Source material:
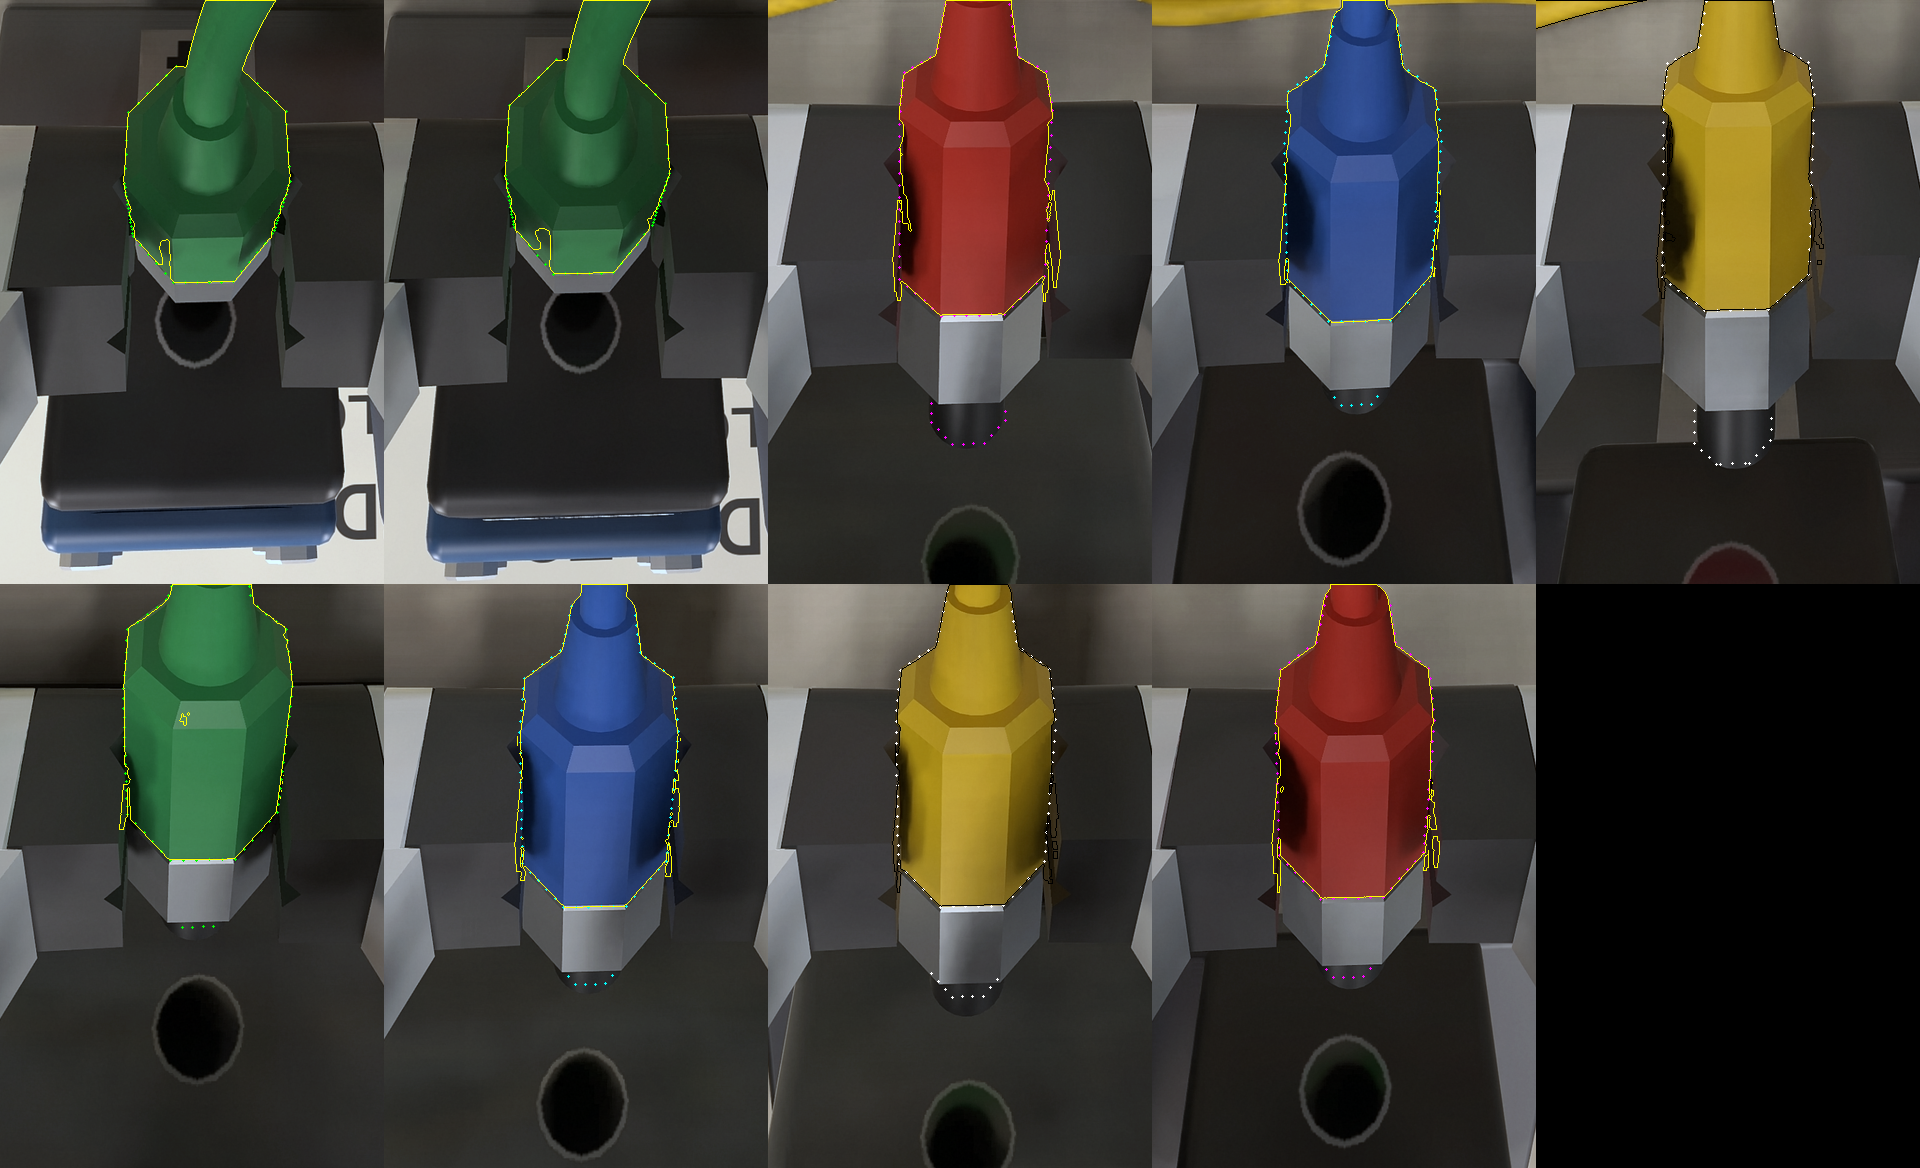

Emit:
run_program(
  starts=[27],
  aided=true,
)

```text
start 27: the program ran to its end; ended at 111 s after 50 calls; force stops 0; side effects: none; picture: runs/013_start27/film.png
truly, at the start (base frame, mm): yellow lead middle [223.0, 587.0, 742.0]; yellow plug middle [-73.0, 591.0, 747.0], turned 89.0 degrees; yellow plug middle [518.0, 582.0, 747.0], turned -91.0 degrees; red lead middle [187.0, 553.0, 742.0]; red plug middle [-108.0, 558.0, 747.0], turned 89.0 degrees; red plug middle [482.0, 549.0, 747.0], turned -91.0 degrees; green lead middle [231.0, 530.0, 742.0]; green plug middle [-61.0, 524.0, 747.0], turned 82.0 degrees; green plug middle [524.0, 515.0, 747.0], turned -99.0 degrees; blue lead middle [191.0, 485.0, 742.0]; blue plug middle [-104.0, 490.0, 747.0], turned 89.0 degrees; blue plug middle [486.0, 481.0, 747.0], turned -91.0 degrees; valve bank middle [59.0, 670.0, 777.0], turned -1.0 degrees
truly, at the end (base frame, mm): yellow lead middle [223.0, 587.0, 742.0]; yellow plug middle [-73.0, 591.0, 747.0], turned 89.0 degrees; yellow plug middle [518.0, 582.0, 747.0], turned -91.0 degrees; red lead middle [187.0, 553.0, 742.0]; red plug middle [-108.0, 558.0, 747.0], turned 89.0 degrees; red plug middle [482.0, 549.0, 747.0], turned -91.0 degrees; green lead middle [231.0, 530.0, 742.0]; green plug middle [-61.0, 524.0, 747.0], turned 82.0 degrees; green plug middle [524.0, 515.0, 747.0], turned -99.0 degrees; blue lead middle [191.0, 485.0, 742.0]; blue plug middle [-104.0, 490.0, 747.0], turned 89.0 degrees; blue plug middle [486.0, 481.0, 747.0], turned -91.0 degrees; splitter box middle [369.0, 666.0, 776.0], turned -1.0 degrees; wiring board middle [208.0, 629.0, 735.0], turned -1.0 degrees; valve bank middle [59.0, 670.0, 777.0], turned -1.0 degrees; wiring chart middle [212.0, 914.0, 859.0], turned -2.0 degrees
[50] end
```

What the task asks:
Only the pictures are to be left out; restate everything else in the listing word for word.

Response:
Emit:
run_program(
  starts=[27],
  aided=true,
)

```text
start 27: the program ran to its end; ended at 111 s after 50 calls; force stops 0; side effects: none; picture: runs/013_start27/film.png
truly, at the start (base frame, mm): yellow lead middle [223.0, 587.0, 742.0]; yellow plug middle [-73.0, 591.0, 747.0], turned 89.0 degrees; yellow plug middle [518.0, 582.0, 747.0], turned -91.0 degrees; red lead middle [187.0, 553.0, 742.0]; red plug middle [-108.0, 558.0, 747.0], turned 89.0 degrees; red plug middle [482.0, 549.0, 747.0], turned -91.0 degrees; green lead middle [231.0, 530.0, 742.0]; green plug middle [-61.0, 524.0, 747.0], turned 82.0 degrees; green plug middle [524.0, 515.0, 747.0], turned -99.0 degrees; blue lead middle [191.0, 485.0, 742.0]; blue plug middle [-104.0, 490.0, 747.0], turned 89.0 degrees; blue plug middle [486.0, 481.0, 747.0], turned -91.0 degrees; valve bank middle [59.0, 670.0, 777.0], turned -1.0 degrees
truly, at the end (base frame, mm): yellow lead middle [223.0, 587.0, 742.0]; yellow plug middle [-73.0, 591.0, 747.0], turned 89.0 degrees; yellow plug middle [518.0, 582.0, 747.0], turned -91.0 degrees; red lead middle [187.0, 553.0, 742.0]; red plug middle [-108.0, 558.0, 747.0], turned 89.0 degrees; red plug middle [482.0, 549.0, 747.0], turned -91.0 degrees; green lead middle [231.0, 530.0, 742.0]; green plug middle [-61.0, 524.0, 747.0], turned 82.0 degrees; green plug middle [524.0, 515.0, 747.0], turned -99.0 degrees; blue lead middle [191.0, 485.0, 742.0]; blue plug middle [-104.0, 490.0, 747.0], turned 89.0 degrees; blue plug middle [486.0, 481.0, 747.0], turned -91.0 degrees; splitter box middle [369.0, 666.0, 776.0], turned -1.0 degrees; wiring board middle [208.0, 629.0, 735.0], turned -1.0 degrees; valve bank middle [59.0, 670.0, 777.0], turned -1.0 degrees; wiring chart middle [212.0, 914.0, 859.0], turned -2.0 degrees
[50] end
```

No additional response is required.